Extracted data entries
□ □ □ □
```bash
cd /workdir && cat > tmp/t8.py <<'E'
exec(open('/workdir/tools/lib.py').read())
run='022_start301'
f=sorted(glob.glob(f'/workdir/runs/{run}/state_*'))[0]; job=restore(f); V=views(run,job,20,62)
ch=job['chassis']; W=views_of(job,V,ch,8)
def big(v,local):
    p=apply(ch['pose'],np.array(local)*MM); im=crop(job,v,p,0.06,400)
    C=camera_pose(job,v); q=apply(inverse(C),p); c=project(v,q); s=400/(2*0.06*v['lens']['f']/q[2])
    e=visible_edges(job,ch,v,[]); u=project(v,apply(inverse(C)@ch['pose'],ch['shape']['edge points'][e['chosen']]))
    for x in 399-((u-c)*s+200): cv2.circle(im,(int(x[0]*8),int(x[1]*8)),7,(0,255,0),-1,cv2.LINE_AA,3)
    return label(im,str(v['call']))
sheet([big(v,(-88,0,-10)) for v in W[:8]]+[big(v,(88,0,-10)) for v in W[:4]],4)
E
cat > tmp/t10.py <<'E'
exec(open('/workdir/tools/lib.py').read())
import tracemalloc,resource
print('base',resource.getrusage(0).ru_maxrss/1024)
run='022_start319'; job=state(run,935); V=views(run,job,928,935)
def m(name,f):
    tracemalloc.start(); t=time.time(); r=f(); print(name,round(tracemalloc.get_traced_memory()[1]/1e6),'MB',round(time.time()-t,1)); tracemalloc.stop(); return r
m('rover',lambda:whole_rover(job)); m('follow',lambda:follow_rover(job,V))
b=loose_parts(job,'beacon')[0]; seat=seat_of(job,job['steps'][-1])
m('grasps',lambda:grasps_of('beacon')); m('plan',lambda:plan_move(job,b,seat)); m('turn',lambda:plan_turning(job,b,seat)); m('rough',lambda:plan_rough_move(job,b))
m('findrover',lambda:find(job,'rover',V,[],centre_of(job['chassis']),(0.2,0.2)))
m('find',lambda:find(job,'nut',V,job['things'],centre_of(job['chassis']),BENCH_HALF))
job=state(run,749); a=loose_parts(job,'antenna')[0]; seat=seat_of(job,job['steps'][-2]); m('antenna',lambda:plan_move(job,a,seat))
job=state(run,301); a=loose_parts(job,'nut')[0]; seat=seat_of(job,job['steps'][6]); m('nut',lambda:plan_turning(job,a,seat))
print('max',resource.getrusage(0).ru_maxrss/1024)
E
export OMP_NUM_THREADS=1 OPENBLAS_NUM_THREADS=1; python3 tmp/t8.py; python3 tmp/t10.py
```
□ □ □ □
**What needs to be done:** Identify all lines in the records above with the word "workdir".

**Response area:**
cd /workdir && cat > tmp/t8.py <<'E'
exec(open('/workdir/tools/lib.py').read())
f=sorted(glob.glob(f'/workdir/runs/{run}/state_*'))[0]; job=restore(f); V=views(run,job,20,62)
exec(open('/workdir/tools/lib.py').read())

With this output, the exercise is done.